Bem que o presidente Castelo Branco,
utilizando do poder que a Revolução lhe
conferiu, conseguiu fazer aprovar pelo
Congresso uma reforma política que,
aumentando as exigências de representatividade para a formação dos partidos, obteve a correção da profusão nefasta de minúsculas agremiações partidárias criadas para negociar alianças
rendosas. Foram criados dois grandes
partidos: Arena e PSD. Castelo Branco,
para conseguir essa reforma, teve o
apoio de políticos de cuja formação democrática e liberal ninguém podia duvidar: Milton Campos, Luiz Viana Filho,
Adauto Lucio Cardoso, Pedro Aleixo e
outros. Mas este sistema de dar poder
ao partido, diminuindo o espaço demagógico individual, nunca agradou à
maioria de nossos políticos, que na primeira oportunidade o sepultaram. Em
nome da abertura, voltamos a esta mixórdia partidária que aí está.

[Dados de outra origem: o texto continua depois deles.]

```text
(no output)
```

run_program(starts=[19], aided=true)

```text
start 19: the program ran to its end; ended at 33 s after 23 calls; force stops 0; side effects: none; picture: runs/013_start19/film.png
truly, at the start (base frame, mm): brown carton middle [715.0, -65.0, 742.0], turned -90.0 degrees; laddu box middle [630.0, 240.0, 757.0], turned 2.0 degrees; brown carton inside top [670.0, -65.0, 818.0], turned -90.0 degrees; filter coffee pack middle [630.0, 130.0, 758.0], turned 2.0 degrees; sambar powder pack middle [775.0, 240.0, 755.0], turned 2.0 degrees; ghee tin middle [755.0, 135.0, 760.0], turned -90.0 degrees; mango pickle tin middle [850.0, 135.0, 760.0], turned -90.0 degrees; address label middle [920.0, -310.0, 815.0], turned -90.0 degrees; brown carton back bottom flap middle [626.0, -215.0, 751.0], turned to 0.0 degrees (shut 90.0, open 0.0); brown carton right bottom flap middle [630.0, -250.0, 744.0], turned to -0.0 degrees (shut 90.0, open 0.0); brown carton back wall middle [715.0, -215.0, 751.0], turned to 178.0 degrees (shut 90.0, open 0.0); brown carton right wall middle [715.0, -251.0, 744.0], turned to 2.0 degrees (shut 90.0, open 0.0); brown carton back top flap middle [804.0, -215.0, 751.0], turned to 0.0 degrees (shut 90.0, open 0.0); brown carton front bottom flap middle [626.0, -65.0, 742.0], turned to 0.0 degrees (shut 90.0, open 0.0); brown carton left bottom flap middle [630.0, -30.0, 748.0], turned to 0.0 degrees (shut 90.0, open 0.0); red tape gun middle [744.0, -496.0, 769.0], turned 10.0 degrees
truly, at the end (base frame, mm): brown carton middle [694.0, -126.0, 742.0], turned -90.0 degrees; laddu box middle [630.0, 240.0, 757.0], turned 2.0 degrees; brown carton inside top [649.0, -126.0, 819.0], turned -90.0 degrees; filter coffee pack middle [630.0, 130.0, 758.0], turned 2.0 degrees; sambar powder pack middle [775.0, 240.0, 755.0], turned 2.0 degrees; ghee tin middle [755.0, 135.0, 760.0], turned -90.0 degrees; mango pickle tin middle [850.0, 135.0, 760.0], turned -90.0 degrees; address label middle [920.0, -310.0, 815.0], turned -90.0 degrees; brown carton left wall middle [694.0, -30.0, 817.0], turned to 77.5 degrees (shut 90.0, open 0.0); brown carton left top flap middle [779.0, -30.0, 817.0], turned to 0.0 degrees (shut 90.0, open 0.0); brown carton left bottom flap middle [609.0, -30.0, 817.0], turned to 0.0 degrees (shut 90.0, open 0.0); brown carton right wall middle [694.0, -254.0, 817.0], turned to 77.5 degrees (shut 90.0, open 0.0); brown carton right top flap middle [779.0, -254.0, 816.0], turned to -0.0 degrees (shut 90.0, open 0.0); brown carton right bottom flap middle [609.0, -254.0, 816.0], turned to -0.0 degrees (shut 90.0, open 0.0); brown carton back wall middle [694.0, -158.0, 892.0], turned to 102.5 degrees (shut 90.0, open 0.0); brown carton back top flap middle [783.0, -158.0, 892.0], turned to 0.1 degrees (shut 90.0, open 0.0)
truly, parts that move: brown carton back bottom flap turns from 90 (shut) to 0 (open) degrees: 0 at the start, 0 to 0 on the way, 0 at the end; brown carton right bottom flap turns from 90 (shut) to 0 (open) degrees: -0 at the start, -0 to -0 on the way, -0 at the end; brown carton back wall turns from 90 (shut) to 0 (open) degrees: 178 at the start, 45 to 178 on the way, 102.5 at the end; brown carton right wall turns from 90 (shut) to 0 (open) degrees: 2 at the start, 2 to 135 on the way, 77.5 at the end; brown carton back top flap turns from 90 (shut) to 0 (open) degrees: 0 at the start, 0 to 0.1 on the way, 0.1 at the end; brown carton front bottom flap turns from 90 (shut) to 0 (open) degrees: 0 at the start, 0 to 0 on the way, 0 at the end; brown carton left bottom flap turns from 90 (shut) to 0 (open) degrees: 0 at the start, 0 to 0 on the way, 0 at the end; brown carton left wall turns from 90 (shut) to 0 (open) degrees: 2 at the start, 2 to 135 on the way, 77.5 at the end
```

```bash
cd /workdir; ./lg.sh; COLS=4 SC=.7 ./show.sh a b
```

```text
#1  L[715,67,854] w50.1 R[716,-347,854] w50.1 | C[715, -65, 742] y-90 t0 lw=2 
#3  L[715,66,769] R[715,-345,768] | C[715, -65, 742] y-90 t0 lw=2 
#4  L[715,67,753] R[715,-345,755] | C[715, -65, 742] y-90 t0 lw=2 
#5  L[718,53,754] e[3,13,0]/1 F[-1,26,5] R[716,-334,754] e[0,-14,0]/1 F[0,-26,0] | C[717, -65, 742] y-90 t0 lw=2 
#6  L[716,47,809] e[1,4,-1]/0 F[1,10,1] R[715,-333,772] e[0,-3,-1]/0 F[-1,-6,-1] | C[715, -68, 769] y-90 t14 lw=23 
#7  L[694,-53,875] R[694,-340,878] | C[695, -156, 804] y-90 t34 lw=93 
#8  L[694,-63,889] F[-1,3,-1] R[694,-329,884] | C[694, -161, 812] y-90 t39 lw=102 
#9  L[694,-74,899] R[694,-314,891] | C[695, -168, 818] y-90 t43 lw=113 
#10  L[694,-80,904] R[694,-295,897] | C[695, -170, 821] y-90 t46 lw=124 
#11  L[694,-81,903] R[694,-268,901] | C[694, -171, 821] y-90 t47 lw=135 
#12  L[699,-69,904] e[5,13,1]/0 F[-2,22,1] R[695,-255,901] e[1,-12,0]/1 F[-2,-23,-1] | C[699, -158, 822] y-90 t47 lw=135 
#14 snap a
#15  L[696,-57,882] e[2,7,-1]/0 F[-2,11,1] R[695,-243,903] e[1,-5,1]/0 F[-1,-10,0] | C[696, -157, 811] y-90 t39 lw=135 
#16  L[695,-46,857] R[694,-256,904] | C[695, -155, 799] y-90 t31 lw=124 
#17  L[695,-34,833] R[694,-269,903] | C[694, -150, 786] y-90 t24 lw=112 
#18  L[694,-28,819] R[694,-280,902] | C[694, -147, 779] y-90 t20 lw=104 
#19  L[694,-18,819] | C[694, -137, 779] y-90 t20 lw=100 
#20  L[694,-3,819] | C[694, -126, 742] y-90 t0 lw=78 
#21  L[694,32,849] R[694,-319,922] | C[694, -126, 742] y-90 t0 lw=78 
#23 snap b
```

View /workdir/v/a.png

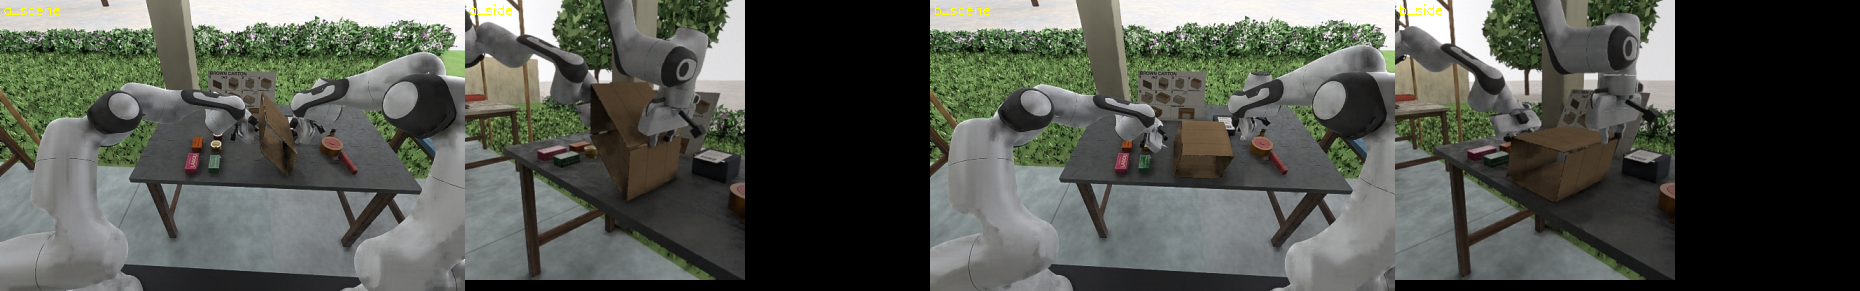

Ninguém tem dúvida que o povo espera do próximo governo um amplo e
bem planejado programa de desenvolvimento político e social que desperte as
potencialidades deste país. Um programa que impulsione o atendimento das
necessidades vitais de educação, saúde,
alimentação, moradia, reforma política
e eleitoral, transportes, produção, paz
social, segurança, defesa; que transforme em riqueza nossos recursos inexplorados; que comece a nos tirar do atraso
social; que revigore o poder nacional a
fim de proteger nossa soberania perante
um mundo intranqüilo e conflitante .
Carlos de Meira Mattos, 92, doutor em ciência
política e general reformado do Exército, é veterano da Segunda Guerra Mundial e conselheiro da Escola Superior de Guerra.